La parole et la gloire
La parole a fait son chemin sur les routes de Judée et de Galilée. Arrive l'heure dont parle l'Evangile de ce jour : « Père, l'heure est venue » Arrive l'heure, en effet, des toutes dernières paroles. Il se taira pendant le procès qui va suivre et, sur la croix, son langage ne sera plus qu'un grand cri. Ce dernier reprend sous forme de poème ce que fut cette vie. Le mot « gloire », dans le langage de la Bible, est l'équivalent du mot « poids ». « Gloire », « glorifier » : ces mots reviennent sans cesse comme un refrain, au cours de ces quelques lignes.
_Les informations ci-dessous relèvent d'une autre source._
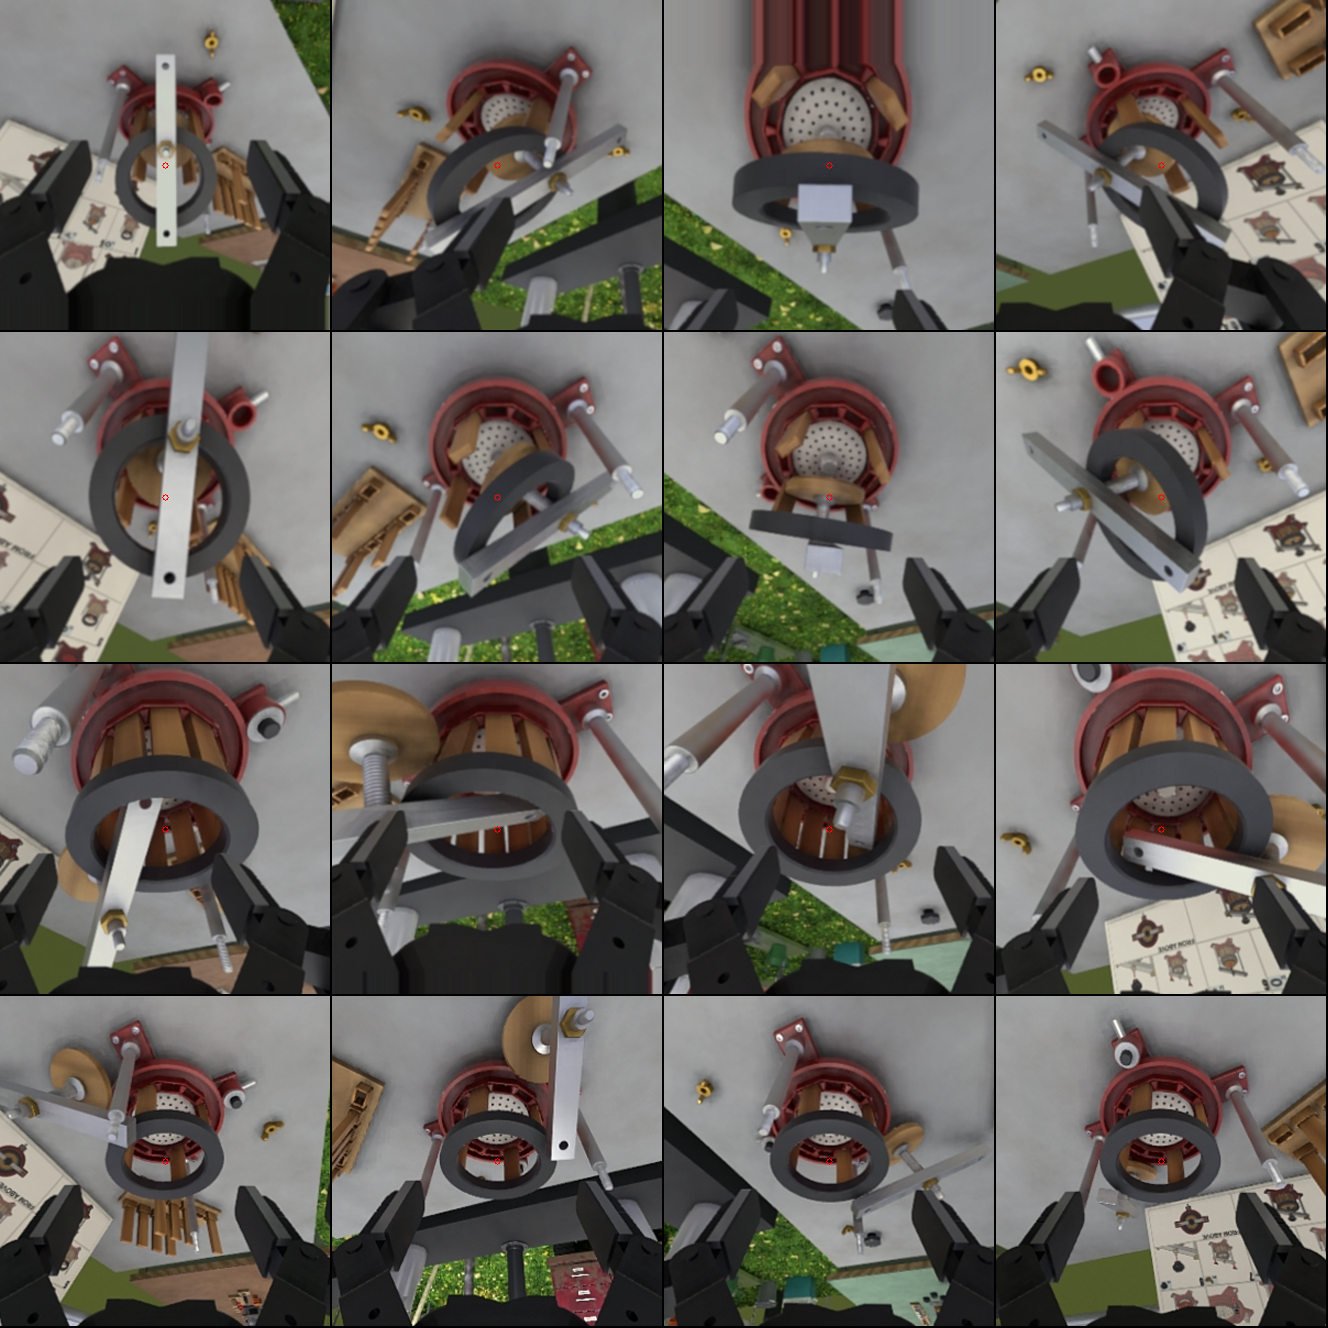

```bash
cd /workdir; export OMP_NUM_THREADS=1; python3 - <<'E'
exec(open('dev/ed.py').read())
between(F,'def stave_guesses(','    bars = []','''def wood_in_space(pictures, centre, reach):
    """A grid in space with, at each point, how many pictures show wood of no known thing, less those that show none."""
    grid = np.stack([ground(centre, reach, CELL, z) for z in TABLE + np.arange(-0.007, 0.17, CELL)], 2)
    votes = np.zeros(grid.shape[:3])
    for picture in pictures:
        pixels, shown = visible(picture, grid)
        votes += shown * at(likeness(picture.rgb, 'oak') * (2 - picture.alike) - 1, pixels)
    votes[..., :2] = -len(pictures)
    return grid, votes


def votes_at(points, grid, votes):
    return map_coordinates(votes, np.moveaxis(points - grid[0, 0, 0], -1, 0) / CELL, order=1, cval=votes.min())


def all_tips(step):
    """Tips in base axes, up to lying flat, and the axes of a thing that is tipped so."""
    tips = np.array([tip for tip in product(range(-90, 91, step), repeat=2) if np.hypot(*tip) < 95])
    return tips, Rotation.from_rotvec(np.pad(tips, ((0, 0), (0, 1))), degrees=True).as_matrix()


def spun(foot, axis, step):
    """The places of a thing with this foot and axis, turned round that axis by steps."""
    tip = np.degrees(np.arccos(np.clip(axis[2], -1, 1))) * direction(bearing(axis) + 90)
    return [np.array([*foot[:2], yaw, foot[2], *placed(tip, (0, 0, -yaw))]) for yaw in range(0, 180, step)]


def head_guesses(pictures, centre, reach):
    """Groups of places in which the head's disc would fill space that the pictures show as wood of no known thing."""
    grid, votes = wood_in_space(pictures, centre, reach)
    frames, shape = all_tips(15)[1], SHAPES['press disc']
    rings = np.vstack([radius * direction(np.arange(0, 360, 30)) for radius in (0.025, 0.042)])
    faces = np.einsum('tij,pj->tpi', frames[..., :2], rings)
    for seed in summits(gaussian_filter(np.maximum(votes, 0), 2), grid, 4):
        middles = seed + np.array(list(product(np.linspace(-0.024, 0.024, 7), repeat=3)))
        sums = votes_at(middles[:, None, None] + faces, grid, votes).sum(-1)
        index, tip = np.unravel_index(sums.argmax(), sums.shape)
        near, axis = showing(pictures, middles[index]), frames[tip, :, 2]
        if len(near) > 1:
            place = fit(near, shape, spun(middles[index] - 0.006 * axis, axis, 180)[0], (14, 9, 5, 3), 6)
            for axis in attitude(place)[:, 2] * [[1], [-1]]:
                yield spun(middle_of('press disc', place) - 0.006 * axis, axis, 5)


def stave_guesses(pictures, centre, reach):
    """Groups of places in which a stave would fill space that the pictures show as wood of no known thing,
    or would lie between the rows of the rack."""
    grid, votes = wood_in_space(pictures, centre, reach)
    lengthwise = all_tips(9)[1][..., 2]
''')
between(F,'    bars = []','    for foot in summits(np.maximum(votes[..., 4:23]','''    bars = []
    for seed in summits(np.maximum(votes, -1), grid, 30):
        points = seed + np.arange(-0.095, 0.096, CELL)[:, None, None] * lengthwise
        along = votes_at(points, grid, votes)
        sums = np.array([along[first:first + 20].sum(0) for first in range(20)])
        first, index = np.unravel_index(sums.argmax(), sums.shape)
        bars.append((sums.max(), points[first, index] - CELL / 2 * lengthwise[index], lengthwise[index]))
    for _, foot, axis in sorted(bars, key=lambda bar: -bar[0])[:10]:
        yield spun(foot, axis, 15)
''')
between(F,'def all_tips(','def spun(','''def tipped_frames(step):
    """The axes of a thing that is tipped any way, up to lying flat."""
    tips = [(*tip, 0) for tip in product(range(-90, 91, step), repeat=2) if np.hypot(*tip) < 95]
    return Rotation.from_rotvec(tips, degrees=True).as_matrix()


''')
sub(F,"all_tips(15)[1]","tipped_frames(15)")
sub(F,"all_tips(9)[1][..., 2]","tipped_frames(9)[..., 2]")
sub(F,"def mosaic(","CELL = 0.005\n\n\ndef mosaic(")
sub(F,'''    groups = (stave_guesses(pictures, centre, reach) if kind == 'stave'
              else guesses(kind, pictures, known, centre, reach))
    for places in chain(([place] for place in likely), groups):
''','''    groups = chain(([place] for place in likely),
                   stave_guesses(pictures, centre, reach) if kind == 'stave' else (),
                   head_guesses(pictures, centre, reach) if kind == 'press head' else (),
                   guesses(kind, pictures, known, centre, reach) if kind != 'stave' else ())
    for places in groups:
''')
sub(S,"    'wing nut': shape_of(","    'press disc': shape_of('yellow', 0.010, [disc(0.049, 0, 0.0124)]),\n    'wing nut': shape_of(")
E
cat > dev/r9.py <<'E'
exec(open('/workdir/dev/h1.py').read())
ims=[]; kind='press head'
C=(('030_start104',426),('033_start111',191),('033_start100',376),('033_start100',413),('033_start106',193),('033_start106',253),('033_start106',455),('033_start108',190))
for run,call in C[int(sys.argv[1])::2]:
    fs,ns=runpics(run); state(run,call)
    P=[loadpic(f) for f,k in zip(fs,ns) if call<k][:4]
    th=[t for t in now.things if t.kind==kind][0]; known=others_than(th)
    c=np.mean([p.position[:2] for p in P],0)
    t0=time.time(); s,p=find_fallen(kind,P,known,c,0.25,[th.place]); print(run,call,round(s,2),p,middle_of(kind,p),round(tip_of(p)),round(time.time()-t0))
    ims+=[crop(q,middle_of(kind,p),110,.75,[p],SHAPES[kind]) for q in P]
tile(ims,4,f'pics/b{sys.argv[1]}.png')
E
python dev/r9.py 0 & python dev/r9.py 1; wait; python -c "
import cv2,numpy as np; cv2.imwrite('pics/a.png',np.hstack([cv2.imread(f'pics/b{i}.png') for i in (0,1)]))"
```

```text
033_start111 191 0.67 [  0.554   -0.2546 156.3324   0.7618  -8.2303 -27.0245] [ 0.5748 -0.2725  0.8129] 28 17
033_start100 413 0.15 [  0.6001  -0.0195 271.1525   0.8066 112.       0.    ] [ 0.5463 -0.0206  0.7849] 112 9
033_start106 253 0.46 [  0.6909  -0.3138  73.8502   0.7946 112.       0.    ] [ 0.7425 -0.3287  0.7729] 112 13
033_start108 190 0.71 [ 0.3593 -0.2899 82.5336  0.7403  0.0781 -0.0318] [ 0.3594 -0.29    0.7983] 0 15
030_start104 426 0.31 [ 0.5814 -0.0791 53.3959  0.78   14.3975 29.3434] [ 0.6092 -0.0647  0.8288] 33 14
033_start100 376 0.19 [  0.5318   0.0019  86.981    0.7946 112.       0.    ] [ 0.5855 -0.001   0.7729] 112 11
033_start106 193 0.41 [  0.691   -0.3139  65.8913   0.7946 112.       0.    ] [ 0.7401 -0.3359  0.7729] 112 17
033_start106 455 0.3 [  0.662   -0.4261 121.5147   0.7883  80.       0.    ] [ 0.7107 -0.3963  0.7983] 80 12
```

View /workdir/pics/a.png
Ils sont l'écho du désir de Jésus. Bientôt, sur la Croix, il sera « vidé » de lui-même comme le dit Paul, et pourtant exalté au-dessus de tout, c'est-à-dire rempli de l'Autre qu'Il appelle « Père », ne tenant que dans le désir que cet Autre a de lui. Au Vendredi, la prière prononcée après le dernier repas est exaucée (« Père,, glorifie ton Fils »). Cette parole lourde du Père est demeurée parmi les hommes. Conjointement à son Père qu'il prie et inséparable de Lui, les mots de Jésus véhiculent l'amour, le souci de cette poignée d'hommes offerts à son regard. S'ils n'étaient pas pris, eux aussi dans son désir, autant que le Père, sa prière n'aurait pas de poids : « je prie pour eux, je trouve ma gloire en eux ». Propos étonnants. ! Le texte débute par une demande au Père (« Glorifie ton fils »); celle-ci trouve sa réponse lorsqu'il regarde ces quelques personnes qui pourtant vont l'abandonner ou le trahir : « Je trouve ma gloire en eux ».

La parole nous est donnée

Et Jésus poursuit : « Je trouve ma gloire en eux. Désormais, je ne suis plus dans le monde ; eux ils sont dans le monde ». Nous voici nous-mêmes, vingt siècles après, dans le même univers que la Parole a rejoint. Nous voici dans le monde et la parole nous est donnée. Elle est donnée à l'Eglise. « Malheur à moi si je n'évangélise », disait St Paul. Le mot Evangile, on l'oublie trop souvent, est une manière de parler pour faire entendre le désir du Père inséparable du désir des hommes. Evangéliser revient à trouver les mots qui répondent aux attentes du monde en même temps qu'aux attentes du Père. Encore faut-il que l'Eglise sache écouter. L'Eglise ne tire pas sa gloire du nombre de ses fidèles mais de son aptitude à comprendre « ce que dit l'Esprit » (Ap. 2,7) à travers les angoisses de nos contemporains, leurs colères, leurs espoirs ». On parle beaucoup de « nouvelle évangélisation » ; si c'est pour redonner à l'Eglise la place qu'elle a tenue parmi les grandes puissances, si c'est pour imposer une morale qui fait souffrir et crée des coupables plus qu'elle ne libère, nous sortons du chemin que la parole a frayé dans l'histoire.

La parole nous est confiée. A nous de la prendre pour ce qu'elle est. Non comme un moyen de nous imposer mais pour écouter ceux qui nous entourent, « ceux que Dieu nous a donnés », pour reprendre les paroles de Jésus afin de pouvoir nous tourner en vérité vers Celui que Jésus appelle Père.